Una española pequeña y morena apareció por la puerta trasera del bar, y al ver a Aldridge se adelantó hacia él. Él le sonrió amablemente, pero hizo un movimiento de rechazo y la muchacha, tras asentir levemente, se puso a limpiar los vasos.
—¿No va a tomar nada? —preguntó el hombre de blanco—. Pensé que el viaje le daría sed.
—Pero no de vino, Fallaci. Sólo deseo descansar: he venido a relajarme.
Fallaci asintió y tomó un sorbo de vino, brillando sus enjoyados dedos en torno al vaso. Miró a la joven que estaba junto a la barra y se volvió lentamente a Aldridge.
—Esta mañana he hablado por conferencia con nuestros amigos de Arizona. Me han encargado que le comunicase la muerte de Irving Jacobs: se ha considerado un suicidio.
—¡Qué desgracia! Por lo menos para él. Quiero marcharme.
Fallaci se humedeció los labios, se volvió e hizo chasquear los dedos. La española sonrió y fue hacia él, haciendo ondear sensualmente sus caderas enfundadas en unos pantalones tejanos.
—¿Cuánto es? —preguntó Fallaci.
—Cien pesetas, señor.
Fallaci dejó el dinero sobre el mostrador.
—Muchas gracias —dijo.
Saltó al suelo y siguió a Aldridge, que había salido del local.
Un sol cegador se reflejaba en las paredes blancas y en los barcos que flotaban sobre las azules aguas. Fallaci parpadeó y miró en torno: vio unos muslos bronceados, un breve bikini y luego a Aldridge levantando la mano y haciendo chasquear los dedos.
—¿Dónde está el coche? —preguntó Aldridge.
—Por aquí —repuso Fallaci.
—Ya no estamos en público —le recordó Aldridge.

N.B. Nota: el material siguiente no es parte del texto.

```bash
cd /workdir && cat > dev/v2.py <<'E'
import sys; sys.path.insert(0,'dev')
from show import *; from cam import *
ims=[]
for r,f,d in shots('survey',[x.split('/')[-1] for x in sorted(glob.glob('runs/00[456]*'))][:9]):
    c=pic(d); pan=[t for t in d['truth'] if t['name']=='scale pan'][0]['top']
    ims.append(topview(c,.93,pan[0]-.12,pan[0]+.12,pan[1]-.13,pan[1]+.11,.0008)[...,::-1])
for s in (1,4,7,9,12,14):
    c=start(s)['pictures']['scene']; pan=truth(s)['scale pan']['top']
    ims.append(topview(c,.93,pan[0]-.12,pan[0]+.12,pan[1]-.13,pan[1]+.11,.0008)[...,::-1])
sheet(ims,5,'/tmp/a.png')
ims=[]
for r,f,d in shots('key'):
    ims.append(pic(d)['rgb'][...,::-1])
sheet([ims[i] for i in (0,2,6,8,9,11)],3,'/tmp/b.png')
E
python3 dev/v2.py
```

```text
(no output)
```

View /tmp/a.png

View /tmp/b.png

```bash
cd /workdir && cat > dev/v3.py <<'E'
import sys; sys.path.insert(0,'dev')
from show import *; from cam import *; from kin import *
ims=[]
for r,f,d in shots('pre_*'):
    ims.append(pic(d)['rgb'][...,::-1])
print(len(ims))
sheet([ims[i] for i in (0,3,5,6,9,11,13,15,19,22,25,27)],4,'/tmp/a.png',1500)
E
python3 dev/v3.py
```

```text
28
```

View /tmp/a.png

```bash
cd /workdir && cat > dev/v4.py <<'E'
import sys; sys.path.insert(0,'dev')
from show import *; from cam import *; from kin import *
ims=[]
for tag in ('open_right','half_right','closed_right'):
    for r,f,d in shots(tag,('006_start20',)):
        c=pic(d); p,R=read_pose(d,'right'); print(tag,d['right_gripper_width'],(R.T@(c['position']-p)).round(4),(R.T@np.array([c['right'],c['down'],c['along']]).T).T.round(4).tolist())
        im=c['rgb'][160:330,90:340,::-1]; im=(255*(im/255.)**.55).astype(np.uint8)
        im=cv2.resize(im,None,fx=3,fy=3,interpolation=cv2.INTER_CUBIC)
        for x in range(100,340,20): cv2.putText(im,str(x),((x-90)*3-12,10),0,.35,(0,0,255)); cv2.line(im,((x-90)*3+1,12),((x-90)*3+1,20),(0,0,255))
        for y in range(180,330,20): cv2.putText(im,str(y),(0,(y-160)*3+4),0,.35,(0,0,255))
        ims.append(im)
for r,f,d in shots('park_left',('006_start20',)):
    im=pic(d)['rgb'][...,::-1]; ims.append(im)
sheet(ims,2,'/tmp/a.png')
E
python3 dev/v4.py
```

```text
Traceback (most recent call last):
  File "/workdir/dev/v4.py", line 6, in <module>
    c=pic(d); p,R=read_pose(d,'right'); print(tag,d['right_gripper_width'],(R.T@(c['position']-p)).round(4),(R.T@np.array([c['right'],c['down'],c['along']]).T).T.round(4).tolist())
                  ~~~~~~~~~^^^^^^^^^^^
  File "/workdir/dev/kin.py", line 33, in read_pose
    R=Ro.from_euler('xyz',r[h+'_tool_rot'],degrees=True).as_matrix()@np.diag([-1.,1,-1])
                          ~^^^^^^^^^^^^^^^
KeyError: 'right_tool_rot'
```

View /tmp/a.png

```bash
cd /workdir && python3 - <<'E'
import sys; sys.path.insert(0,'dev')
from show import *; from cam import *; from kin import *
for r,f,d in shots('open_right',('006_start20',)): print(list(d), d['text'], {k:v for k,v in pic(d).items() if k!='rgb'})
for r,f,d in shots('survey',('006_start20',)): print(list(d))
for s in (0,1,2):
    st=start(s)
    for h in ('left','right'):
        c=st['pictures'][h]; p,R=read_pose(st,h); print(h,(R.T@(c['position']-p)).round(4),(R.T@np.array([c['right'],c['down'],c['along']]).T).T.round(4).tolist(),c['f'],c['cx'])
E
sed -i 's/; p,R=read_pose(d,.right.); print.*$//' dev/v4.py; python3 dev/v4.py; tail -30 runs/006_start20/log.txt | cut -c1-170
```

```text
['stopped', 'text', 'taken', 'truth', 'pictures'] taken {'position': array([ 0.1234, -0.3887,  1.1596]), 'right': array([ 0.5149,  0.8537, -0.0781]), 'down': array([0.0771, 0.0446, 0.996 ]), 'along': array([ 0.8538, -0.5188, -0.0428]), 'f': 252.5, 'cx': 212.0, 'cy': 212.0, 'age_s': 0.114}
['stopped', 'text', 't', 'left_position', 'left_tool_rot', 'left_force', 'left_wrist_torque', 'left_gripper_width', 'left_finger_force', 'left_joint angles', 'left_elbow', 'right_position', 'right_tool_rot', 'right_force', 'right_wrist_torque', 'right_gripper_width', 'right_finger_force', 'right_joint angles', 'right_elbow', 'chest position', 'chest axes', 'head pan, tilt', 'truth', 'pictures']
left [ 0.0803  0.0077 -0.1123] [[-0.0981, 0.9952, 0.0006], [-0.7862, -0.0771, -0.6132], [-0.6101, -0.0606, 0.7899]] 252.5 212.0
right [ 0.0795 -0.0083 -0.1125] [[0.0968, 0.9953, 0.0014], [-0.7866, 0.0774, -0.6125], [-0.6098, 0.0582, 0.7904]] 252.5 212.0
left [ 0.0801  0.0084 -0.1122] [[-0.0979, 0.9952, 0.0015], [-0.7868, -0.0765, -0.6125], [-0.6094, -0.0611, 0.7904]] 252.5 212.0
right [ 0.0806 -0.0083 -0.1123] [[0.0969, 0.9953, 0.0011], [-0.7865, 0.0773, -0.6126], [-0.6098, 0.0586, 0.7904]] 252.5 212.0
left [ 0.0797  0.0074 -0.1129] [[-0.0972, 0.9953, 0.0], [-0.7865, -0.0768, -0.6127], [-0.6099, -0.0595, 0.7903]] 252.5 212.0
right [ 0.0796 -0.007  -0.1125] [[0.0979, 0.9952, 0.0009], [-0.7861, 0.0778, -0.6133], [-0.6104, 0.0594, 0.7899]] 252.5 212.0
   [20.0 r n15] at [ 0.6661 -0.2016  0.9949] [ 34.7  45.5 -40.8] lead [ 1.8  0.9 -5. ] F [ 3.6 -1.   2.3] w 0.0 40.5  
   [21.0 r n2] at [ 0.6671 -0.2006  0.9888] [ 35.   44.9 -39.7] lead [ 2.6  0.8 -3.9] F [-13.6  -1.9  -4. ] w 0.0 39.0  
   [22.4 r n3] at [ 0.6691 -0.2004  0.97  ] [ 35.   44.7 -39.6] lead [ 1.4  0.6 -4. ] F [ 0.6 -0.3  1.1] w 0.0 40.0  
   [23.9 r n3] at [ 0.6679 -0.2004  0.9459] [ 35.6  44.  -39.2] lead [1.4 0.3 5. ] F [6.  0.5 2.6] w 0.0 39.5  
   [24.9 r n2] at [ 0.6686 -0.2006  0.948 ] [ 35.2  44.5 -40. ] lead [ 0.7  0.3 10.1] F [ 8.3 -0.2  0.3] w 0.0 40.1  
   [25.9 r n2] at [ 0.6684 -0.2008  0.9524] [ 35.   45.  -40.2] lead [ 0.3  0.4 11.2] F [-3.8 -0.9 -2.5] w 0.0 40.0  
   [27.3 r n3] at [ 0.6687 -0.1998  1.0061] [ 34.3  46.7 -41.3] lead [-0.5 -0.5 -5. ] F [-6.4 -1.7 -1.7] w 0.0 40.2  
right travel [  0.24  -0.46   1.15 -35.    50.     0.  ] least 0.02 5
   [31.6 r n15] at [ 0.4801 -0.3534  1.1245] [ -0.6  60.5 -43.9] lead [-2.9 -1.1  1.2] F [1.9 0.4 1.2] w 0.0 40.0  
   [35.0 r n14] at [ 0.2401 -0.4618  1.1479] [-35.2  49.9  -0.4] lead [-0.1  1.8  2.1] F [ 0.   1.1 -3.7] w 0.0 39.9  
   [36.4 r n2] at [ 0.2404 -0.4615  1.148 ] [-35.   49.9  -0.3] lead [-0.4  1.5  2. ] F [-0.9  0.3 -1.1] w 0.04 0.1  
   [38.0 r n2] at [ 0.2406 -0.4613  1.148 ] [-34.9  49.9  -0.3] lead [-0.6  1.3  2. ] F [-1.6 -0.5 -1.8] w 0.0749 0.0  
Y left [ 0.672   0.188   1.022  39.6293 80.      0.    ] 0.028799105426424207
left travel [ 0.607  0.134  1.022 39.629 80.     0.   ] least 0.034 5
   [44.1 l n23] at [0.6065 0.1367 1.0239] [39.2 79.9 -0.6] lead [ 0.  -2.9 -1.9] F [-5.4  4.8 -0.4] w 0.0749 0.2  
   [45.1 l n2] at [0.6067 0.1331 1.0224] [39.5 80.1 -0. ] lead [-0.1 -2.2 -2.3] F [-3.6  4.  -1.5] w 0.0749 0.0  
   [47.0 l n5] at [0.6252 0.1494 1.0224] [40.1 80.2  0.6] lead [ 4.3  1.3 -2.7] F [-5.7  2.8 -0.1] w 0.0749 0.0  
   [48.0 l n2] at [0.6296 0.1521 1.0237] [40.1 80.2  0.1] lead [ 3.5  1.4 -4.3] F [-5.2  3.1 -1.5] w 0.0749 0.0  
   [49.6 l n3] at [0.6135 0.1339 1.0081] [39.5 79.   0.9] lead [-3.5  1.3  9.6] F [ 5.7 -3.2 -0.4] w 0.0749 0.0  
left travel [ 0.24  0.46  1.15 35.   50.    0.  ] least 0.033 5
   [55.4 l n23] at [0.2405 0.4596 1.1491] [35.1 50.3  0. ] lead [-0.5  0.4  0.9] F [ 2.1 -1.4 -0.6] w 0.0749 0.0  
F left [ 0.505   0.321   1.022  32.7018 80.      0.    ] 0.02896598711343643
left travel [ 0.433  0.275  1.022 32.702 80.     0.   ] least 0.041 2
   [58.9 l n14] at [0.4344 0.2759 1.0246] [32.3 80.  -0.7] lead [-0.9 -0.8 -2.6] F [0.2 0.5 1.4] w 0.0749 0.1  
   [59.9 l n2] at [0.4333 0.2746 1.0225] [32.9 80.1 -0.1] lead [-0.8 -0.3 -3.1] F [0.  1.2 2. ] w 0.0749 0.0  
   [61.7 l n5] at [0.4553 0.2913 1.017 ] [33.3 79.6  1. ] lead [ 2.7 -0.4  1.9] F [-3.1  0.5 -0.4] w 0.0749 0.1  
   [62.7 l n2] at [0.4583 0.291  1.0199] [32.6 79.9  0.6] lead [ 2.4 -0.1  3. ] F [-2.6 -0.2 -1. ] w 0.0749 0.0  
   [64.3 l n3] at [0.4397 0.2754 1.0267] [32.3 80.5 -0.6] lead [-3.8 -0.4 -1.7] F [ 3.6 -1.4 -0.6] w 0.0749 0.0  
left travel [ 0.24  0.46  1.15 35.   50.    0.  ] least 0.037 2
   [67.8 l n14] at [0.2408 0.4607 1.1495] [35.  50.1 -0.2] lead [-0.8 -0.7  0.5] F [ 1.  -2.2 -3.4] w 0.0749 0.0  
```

—Lo siento, señor. Por aquí, señor.
Cruzaron una calle estrecha con altas paredes encaladas, protegiéndose en las sombras que proyectaban los balcones de los apartamentos. La calle era fresca, pero muy corta y, al salir de ella, el calor resultaba espantoso. Un violento resplandor envolvía la desierta zona y se reflejaba sobre los automóviles llenos de polvo. Fallaci se adelantó, pisando reciamente el empedrado, apartando con su mano el sudor que le corría por la frente. Finalmente se detuvo ante un coche negro, abrió la portezuela posterior y aguardó pacientemente hasta que Aldridge entró y se instaló. Luego, la cerró. Miró a su alrededor, exhibiendo su corpulenta figura, perdido ya el carácter obsequioso, abrió la portezuela del conductor, ocupó el asiento y dio el contacto.
—¿Qué tal Paraguay, señor?
—Mucho calor —repuso Aldridge—. Por favor, llévame lo antes posible: tengo mucho que hacer.
Fallaci enrojeció y dio la vuelta, soltó el freno de mano, dio más gas y el coche arrancó suavemente, rodeando la zona de aparcamiento y tomando la carretera de Fuengirola, donde ganó velocidad.
Aldridge emitió un suspiro y se recostó en su asiento. Miró al exterior observando el tráfico y las agostadas colinas azules y ocres que se extendían hasta el cielo, profanadas por urbanizaciones de paredes encaladas, influjo del capital extranjero. Aldridge hizo una mueca de desagrado. Cerró los ojos, miró adelante de nuevo y vio la cabeza de Fallaci, sus negros cabellos y la carretera por la que avanzaban. Sonrió y se adelantó en su asiento, oprimió un botón que había sobre el asiento de Fallaci y se oyó un zumbido, mientras aparecía un panel de vidrio que le aislaba del chófer.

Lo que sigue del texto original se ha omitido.